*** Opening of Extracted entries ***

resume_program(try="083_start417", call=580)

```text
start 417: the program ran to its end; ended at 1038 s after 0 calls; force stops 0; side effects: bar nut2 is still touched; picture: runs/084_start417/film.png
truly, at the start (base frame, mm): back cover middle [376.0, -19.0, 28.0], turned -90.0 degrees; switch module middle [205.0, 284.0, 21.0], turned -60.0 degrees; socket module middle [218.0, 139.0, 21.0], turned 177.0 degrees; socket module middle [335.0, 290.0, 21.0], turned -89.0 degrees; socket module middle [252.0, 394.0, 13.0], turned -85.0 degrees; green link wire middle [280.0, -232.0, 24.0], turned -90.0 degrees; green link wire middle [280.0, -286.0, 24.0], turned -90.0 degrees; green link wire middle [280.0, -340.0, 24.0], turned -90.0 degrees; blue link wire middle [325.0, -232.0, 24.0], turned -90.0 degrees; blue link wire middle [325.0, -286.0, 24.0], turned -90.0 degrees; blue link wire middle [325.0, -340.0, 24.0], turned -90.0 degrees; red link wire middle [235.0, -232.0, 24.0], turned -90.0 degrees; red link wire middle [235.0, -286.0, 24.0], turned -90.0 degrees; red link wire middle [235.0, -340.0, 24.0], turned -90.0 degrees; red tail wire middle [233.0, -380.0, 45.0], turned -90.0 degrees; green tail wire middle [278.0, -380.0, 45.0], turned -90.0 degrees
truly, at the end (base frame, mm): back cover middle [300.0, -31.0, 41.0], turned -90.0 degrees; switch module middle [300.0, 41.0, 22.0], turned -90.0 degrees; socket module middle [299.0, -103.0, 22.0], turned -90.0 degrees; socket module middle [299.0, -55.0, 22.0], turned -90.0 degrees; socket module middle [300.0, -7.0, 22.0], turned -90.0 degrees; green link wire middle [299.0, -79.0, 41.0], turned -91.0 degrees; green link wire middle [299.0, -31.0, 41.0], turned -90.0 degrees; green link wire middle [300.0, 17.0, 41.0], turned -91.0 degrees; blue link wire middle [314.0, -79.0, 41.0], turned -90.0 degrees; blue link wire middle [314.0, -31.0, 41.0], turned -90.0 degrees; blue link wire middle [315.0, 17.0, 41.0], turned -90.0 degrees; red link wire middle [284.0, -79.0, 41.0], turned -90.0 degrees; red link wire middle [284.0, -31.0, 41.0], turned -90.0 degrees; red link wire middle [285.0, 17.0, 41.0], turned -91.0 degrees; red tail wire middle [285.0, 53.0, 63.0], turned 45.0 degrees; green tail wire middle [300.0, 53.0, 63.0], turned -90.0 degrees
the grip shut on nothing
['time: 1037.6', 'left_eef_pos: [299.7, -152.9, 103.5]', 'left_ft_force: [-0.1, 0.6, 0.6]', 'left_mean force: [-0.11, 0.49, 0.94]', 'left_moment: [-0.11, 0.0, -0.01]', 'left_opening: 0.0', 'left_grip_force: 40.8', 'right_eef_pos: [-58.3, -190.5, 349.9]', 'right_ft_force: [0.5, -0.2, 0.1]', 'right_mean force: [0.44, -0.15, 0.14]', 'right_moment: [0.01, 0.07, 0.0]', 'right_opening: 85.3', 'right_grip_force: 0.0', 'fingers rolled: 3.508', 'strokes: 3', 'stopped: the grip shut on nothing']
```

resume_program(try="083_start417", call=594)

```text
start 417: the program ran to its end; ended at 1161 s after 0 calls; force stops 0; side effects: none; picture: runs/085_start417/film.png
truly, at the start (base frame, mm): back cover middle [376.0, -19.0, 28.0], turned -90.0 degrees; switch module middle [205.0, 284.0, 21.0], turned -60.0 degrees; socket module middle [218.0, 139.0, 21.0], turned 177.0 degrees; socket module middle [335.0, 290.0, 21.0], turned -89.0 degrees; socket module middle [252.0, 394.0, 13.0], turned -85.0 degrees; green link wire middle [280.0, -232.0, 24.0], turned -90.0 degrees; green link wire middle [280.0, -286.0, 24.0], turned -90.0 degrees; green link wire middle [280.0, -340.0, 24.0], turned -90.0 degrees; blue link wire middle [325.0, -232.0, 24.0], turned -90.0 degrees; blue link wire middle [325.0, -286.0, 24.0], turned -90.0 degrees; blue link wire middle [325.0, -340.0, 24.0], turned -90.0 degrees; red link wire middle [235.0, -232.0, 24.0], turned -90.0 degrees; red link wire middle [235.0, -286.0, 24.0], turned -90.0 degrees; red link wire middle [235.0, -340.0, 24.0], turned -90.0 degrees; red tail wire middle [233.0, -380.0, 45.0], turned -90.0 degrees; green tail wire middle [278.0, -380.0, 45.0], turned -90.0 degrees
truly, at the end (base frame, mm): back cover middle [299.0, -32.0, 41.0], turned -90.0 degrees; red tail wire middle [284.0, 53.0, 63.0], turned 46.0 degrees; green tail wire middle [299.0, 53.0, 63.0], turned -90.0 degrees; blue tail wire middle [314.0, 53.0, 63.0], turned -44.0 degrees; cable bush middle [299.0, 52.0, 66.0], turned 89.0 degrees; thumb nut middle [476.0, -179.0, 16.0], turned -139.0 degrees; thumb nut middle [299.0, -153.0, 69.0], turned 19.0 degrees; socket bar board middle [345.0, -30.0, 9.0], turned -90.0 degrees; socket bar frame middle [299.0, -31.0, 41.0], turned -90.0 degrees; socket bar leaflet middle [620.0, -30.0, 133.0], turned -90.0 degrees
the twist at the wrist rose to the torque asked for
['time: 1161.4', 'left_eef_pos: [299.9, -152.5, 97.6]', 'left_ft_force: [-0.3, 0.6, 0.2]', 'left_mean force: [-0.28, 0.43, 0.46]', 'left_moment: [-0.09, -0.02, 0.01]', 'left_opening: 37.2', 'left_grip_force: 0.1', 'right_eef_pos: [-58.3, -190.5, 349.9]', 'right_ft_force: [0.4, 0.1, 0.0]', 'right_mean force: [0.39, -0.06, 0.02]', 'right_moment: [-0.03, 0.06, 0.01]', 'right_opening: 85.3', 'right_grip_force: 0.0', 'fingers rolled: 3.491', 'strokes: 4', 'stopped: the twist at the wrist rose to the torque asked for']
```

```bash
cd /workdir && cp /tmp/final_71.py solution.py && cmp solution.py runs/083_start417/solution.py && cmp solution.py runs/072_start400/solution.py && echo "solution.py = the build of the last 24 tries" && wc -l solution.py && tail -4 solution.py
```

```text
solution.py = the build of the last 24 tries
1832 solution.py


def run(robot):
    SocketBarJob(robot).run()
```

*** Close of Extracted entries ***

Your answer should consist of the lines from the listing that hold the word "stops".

start 417: the program ran to its end; ended at 1038 s after 0 calls; force stops 0; side effects: bar nut2 is still touched; picture: runs/084_start417/film.png
start 417: the program ran to its end; ended at 1161 s after 0 calls; force stops 0; side effects: none; picture: runs/085_start417/film.png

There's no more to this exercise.